Selama perang berlangsung sekitar 200.000 penduduk (termasuk penduduk desa yang sakit dan kelaparan), 8.000 serdadu Eropa dan 7.000 tentara pribumi tewas, dengan memakan dana tidak kurang dari 20 juta gulden. Dengan demikian dapat dibayangkan bahwa Perang Diponegoro merupakan perang besar di Jawa selama periode awal abad 19. Sedemikian hebatnya perlawanan P. Diponegoro sampai-sampai membuat pemerintah kolonial berganti strategi untuk menghadapi peperangan ini. Apabila pada awal perang Strategi Belanda adalah melakukan pengejaran untuk menangkap P. Diponegoro, yang justru menimbulkan banyak korban di pihak Belanda, maka pada fase selanjutnya yaitu memasuki tahun 1827, berdasarkan informasi mata-mata Belanda, Kyai Sentono yang telah diselundupkan ke markas P. Diponegoro sejak Nopember 1826, Belanda merubah strategi. Konsentrasi mereka tidak lagi pada pengejaran P. Diponegoro tetapi pada taktik pengepungan melalui pembangunan benteng dan pos pertahanan Benteng Stelsel. Perang Diponegoro juga sekaligus perang besar dan dianggap sebagai fase terakhir keterlibatan tentara Jawa dalam perang. Akhirnya pada tanggal 28 Maret 1830, Jenderal De Kock berhasil menjepit pasukan Diponegoro di Magelang. Pangeran Diponegoro menyatakan bersedia menyerahkan diri dengan syarat sisa anggota laskarnya dilepaskan. Maka, Pangeran Diponegoro ditangkap dan diasingkan ke Manado, kemudian dipindahkan ke Makassar hingga wafatnya di Benteng Rotterdam tanggal 8 Januari 1855.

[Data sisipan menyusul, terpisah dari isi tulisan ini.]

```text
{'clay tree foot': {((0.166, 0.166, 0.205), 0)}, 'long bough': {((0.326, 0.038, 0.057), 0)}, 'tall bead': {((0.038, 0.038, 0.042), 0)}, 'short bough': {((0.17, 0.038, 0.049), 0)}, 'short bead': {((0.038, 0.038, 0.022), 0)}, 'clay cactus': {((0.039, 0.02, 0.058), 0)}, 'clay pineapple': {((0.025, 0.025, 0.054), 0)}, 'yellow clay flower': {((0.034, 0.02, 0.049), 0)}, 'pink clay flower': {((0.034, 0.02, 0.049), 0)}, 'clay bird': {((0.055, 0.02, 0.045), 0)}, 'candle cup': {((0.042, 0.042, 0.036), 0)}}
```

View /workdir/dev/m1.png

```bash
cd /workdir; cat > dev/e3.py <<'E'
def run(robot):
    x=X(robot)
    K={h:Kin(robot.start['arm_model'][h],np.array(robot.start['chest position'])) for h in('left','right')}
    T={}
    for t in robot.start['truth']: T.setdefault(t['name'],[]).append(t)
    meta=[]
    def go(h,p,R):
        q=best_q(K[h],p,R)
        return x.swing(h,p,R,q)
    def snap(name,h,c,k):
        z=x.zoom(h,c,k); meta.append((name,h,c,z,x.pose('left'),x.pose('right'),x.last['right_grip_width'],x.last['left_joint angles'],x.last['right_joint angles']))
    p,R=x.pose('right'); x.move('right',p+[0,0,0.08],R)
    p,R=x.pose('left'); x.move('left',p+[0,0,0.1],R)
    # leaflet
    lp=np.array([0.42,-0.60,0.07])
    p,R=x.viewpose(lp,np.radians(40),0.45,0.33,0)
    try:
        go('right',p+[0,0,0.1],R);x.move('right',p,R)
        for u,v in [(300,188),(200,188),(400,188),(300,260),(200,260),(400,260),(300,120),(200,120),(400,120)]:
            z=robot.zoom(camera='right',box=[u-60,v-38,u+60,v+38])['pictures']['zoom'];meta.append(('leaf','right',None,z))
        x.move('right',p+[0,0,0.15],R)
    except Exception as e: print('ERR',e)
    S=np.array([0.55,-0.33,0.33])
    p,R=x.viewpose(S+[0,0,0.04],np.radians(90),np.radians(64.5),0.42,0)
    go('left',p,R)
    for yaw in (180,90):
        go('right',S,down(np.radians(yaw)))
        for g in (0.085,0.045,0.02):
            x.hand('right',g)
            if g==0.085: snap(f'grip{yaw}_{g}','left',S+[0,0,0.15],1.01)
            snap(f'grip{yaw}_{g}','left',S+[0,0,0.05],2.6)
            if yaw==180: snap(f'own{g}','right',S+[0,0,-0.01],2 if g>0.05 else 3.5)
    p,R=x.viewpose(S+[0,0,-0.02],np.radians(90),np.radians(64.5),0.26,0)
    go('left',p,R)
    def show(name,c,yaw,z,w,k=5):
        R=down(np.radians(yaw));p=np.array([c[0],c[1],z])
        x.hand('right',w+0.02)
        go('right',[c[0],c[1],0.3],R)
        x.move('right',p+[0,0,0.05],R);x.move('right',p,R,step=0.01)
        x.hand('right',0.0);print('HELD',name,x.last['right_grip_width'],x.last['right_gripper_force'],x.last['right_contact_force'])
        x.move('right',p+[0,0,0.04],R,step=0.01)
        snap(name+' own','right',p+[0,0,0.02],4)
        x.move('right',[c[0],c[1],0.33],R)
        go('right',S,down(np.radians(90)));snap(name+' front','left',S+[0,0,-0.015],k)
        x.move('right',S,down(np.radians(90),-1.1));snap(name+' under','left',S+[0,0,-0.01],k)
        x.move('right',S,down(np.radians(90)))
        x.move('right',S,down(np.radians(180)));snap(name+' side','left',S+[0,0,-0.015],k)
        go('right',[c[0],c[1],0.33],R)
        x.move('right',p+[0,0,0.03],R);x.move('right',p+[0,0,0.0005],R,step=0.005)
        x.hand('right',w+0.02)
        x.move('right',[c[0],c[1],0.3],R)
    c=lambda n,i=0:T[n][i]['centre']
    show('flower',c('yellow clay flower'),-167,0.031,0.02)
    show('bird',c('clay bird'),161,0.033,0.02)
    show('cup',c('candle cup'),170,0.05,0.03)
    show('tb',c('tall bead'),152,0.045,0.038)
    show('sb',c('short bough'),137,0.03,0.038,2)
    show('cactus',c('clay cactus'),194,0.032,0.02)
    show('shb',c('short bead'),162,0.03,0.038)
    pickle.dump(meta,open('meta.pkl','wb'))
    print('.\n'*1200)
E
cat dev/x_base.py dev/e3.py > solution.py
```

Akibat dari perang ini pun begitu besar bagi Pemerintah Hindia Belanda, hingga menyebabkan anggaran negara menjadi minus. Krisis anggaran tersebut disamping untuk membiayai perang melawan Diponegoro juga digunakan dalam rangka ekspedisi-ekpedisi militernya di Jawa maupun di Luar Jawa. Negeri Belanda sebelumnya pun sudah meminjam uang sebesar 40 juta gulden, untuk kepentingan tersebut. Guna mengatasi kesulitan keuangan pasca perang, Pemerintah Hindia Belanda memberlakukan Sistem Tanam Paksa dengan tanaman yang sesuai dengan komoditas pasar Eropa melalui lelang di Amsterdam (kopi, teh, gula, nila, tembakau, kayu manis, kapas, dll), yang diusulkan oleh v.d. Bosch (kemudian diangkat menjadi Gubernur Jenderal). Dapat dikatakan, pasca Perang Diponegoro, Jawa menjadi gabus yang digunakan Belanda untuk mengapung di tengah lautan. Jawa dijadikan perkebunan besar dengan menggunakan wilayah kekuasaan mataram dan Pemerintah Hindia Belanda untuk membangun perkebunan raksasa, Pulau Jawa.

3.    Perang Jambi
Proses berdirinya Kesultanan Jambi, yang dimulai sejak di akhir abad ke-15 pada masa Sultan ‘Abd al-Qahhar (berkuasa 1615-1643). Sultan ‘Abd al-Qahhar mulai mengaktifkan kesultanan dengan cara menjalin hubungan politik dan perdagangan dengan bangsa-bangsa Eropa (Inggris dan Belanda). Perdagangan dilakukan di Sungai Batanghari sehingga abad ke-17 ibu kota Kesultanan Jambi menjadi pelabuhan dagang yang kaya dan ramai. (Muzakir Ali, 2013). Kontak Jambi-Negara Eropa dimulai pada 1615 ketika Jan Pieterzoon Coen, Gubernur Jenderal Vereenigde Oost-Indische Compagnie (VOC), mengirim dua kapal ke Jambi di bawah pimpinan kepala perwakilan dagang (opperkoopman) Sterck.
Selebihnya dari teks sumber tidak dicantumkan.